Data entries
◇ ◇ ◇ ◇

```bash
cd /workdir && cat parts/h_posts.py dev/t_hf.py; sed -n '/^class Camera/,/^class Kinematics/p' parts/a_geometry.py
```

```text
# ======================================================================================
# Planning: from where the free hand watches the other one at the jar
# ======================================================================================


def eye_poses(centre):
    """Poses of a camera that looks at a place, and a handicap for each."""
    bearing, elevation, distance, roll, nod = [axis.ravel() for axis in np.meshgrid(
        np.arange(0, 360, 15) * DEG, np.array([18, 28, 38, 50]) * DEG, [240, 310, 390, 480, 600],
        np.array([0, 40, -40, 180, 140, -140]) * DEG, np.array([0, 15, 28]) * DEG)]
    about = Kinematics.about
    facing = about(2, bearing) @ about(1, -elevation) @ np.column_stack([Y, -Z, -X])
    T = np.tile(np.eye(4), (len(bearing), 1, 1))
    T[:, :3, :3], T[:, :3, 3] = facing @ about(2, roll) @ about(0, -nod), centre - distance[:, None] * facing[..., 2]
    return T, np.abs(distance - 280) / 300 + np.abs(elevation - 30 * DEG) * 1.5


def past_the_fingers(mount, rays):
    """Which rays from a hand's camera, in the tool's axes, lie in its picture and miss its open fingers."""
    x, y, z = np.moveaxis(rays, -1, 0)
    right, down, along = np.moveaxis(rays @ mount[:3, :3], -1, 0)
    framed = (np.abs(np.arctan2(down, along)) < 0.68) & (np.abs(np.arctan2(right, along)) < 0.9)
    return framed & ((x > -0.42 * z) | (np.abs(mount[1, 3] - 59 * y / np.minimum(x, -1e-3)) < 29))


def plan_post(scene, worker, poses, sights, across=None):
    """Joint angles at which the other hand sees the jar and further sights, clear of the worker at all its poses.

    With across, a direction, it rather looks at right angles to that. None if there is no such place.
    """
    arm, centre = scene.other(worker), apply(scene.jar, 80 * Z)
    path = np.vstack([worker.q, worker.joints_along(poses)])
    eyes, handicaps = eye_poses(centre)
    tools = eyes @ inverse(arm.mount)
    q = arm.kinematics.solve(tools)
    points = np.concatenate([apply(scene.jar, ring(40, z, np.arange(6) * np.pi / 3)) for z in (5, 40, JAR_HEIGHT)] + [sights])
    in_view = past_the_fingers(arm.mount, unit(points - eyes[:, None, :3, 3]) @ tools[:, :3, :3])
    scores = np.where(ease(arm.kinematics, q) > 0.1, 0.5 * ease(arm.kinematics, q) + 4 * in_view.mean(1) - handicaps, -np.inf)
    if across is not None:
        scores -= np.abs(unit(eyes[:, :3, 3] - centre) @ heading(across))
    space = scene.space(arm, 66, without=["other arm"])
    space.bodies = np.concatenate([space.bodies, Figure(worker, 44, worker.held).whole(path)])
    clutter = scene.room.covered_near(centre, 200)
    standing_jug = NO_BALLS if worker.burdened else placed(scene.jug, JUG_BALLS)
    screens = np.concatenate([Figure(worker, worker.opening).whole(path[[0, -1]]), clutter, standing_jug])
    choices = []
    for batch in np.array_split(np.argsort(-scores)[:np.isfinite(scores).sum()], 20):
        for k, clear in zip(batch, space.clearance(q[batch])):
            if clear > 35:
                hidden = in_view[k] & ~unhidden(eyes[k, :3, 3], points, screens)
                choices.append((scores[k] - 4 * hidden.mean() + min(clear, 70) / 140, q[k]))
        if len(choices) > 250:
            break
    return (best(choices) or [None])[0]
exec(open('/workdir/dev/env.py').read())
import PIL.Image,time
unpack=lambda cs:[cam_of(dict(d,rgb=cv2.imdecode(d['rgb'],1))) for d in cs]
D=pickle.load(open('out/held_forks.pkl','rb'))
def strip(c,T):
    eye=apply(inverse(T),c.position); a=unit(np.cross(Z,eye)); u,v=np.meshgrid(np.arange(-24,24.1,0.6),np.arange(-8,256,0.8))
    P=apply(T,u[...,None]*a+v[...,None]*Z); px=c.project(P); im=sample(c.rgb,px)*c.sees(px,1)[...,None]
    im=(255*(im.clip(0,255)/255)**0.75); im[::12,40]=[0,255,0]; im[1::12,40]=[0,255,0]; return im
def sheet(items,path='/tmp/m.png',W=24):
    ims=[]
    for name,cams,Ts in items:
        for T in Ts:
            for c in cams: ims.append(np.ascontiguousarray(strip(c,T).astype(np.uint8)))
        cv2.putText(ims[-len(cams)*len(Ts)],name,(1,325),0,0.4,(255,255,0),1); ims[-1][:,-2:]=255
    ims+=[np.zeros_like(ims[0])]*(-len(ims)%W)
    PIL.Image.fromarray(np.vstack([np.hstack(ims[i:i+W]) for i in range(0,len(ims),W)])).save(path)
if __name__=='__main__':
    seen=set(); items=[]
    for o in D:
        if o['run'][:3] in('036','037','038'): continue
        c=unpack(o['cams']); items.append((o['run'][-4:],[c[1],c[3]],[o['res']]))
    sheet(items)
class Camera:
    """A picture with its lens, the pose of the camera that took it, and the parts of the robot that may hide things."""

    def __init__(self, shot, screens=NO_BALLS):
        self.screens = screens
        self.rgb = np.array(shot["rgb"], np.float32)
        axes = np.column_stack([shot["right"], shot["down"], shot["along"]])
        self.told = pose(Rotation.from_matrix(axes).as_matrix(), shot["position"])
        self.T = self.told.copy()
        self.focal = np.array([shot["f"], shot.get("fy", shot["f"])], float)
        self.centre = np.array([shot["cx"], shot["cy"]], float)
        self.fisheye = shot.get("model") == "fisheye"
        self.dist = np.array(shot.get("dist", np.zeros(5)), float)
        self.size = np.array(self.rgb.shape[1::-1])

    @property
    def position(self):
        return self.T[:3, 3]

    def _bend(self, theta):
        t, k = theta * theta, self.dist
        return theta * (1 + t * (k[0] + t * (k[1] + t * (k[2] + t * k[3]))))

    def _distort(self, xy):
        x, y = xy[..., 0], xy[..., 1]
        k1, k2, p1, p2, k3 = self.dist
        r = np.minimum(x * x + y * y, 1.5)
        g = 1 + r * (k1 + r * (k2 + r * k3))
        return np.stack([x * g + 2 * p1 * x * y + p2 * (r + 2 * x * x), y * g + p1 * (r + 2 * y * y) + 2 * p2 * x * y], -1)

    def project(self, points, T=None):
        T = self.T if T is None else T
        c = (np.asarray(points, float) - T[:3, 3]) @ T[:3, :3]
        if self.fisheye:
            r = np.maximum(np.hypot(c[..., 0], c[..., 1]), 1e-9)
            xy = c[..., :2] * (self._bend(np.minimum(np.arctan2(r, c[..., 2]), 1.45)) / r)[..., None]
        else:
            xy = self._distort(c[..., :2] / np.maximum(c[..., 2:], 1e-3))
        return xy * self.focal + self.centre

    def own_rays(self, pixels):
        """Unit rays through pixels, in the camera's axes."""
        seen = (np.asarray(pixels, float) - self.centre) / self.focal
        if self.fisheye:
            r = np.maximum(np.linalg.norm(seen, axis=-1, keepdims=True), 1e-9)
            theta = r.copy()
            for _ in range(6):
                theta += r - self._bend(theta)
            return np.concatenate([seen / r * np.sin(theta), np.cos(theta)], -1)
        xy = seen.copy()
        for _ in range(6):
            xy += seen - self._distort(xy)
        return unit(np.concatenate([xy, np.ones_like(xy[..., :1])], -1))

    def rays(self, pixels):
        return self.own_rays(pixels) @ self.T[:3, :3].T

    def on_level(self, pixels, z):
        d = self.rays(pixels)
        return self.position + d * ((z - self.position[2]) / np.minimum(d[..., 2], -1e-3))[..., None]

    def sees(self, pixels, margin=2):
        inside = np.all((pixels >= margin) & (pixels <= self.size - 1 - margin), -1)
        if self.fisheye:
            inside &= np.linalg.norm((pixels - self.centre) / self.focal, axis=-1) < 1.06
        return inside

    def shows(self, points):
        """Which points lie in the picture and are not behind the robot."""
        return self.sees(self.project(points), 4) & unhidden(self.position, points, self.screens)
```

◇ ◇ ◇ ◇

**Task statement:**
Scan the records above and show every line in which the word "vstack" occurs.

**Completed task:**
    path = np.vstack([worker.q, worker.joints_along(poses)])
    PIL.Image.fromarray(np.vstack([np.hstack(ims[i:i+W]) for i in range(0,len(ims),W)])).save(path)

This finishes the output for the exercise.